WHEREAS, AMGC and AGT entered into a series of former business agreements
and transactions which are presently in dispute between the two parties and
WHEREAS, AMGC and AGT are mutually and severally desirous of terminating any
and all disputes between the two companies concerning former business
agreements and transactions, and
WHEREAS, AMGC and AGT desire to enter into a new Agreement for the purpose of
ending all disputes and past agreements between the two parties, to resolve
an outstanding shareholder claim facing both companies, and to establish a
new business agreement with economic opportunities and benefits for both
companies.
NOW THEREFORE, in consideration of the mutual covenants, agreements and
promises herein contained, the parties hereto agree, subject to approval of
the shareholders of record of AGTsports, Inc. as follows:
1. RESOLUTION OF ACCOUNTS RECEIVABLE DUE AMGC FROM AGT. AGT hereby agrees
the final amount due AMGC by AGT concerning all accounts receivable shall be
the amount identified by the auditors of AMGC, Xxxxxxx Xxxxx, Xxxxxxx and
Xxxxxxx, P.C., on the AMGC 10-K report for the fiscal year ended June 30,
1995. AGT agrees to adjust its records, tax returns and filings to reflect
the above described debt. AMGC and AGT agree there will be no further
adjustments excepting financial amounts due Eleventh Hour, Inc.
from AGT, as a result of the normal employee contractual agreements entered
into between the two companies which have extended beyond June 30, 1995.

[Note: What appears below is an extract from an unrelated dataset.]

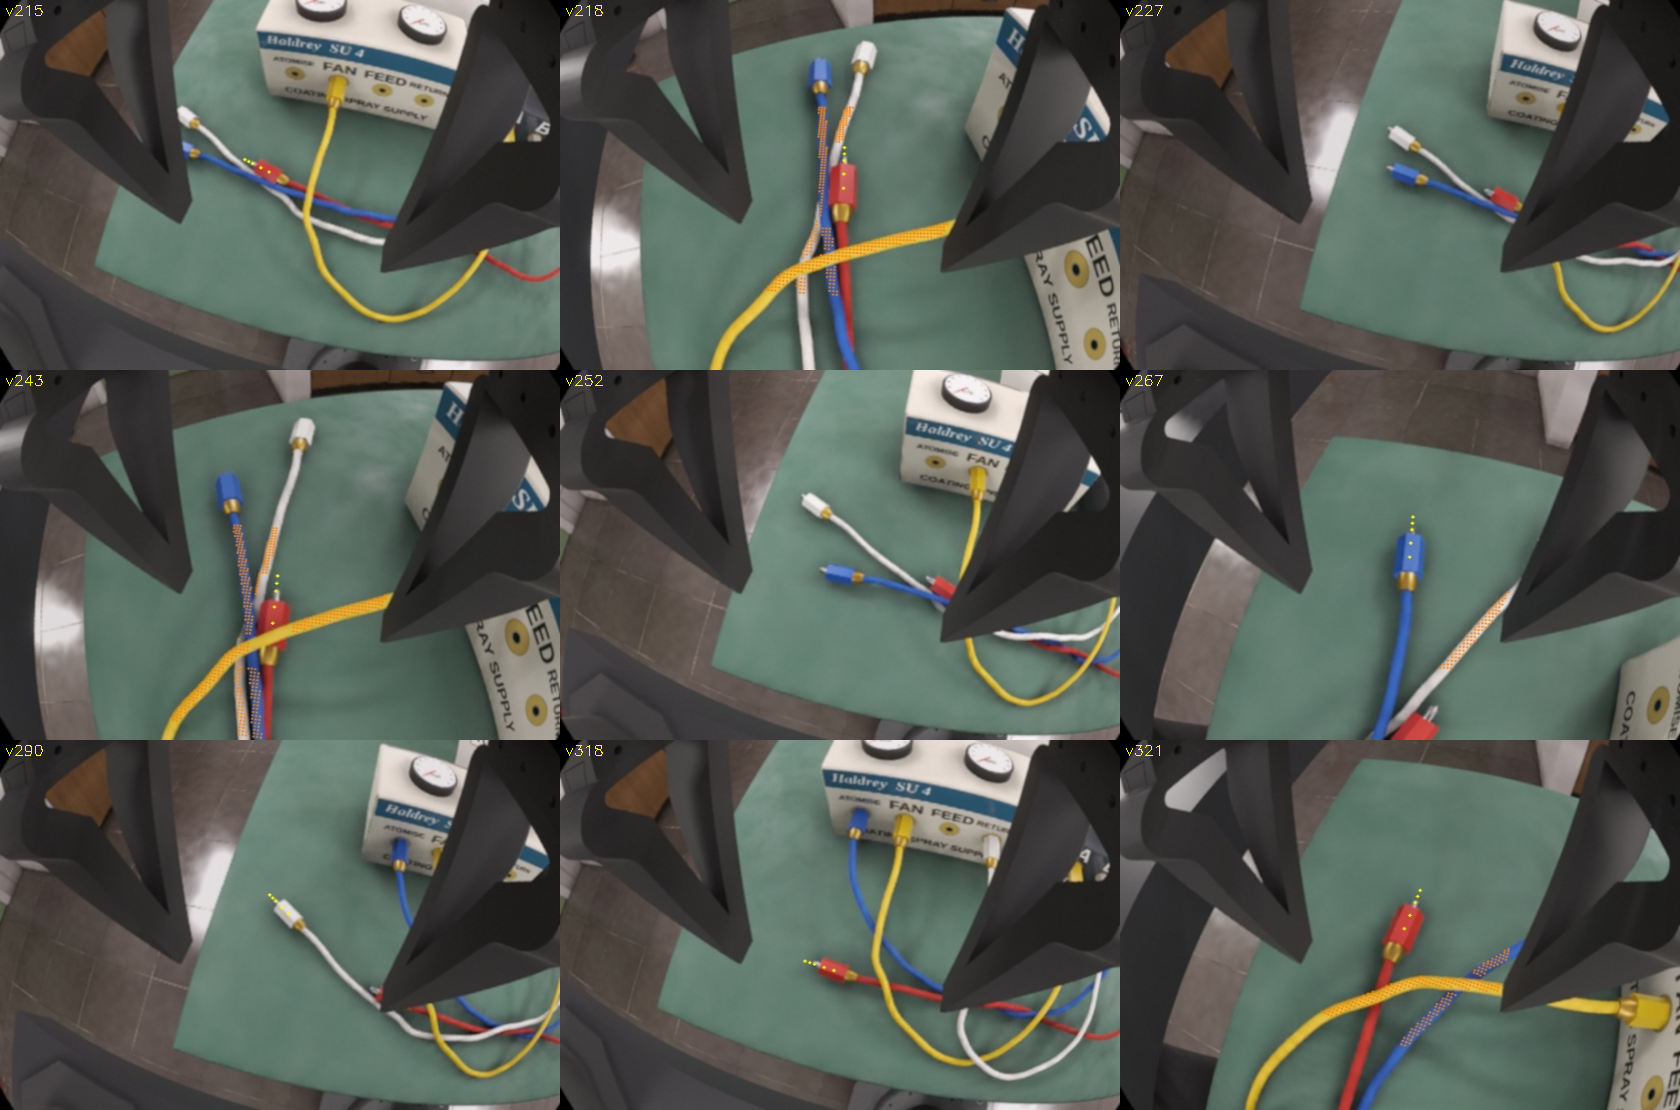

Both parties acknowledge and agree resolution of the accounts receivable
due AMGC by AGT shall include certain AMGC shareholdings of the officers and
directors of AGT, and of certain other individuals associated with AGT, which
are required to settle a potential claim brought against both companies by
AMGC shareholder, Xxxx Xxxxxx. AMGC agrees to make every effort to
successfully resolve the claim on behalf of both companies. AMGC further
agrees to make any and all additional payments to Xxxxxx that my be required
as part of the settlement agreement with Xxxxxx. AGT hereby authorizes AMGC
to negotiate on it behalf with Xxxxxx and to accept without dispute the terms
of any settlement agreement established by and between AMGC, AGT and Xxxxxx.
AGT and the individuals referenced herein have transferred to AMGC certain
shares of AMGC for settlement with Xxxxxx and resolution of the accounts
receivable due AMGC by AGT.
II. TERMINATION OF ACCOUNTS RECEIVABLE DUE AMGC FROM AGT. AMGC hereby
agrees to terminate the accounts receivable due from AGT as described in
paragraph I above pursuant to the execution of the settlement agreement with
Xxxxxx and in exchange for consideration as described in paragraph VI herein.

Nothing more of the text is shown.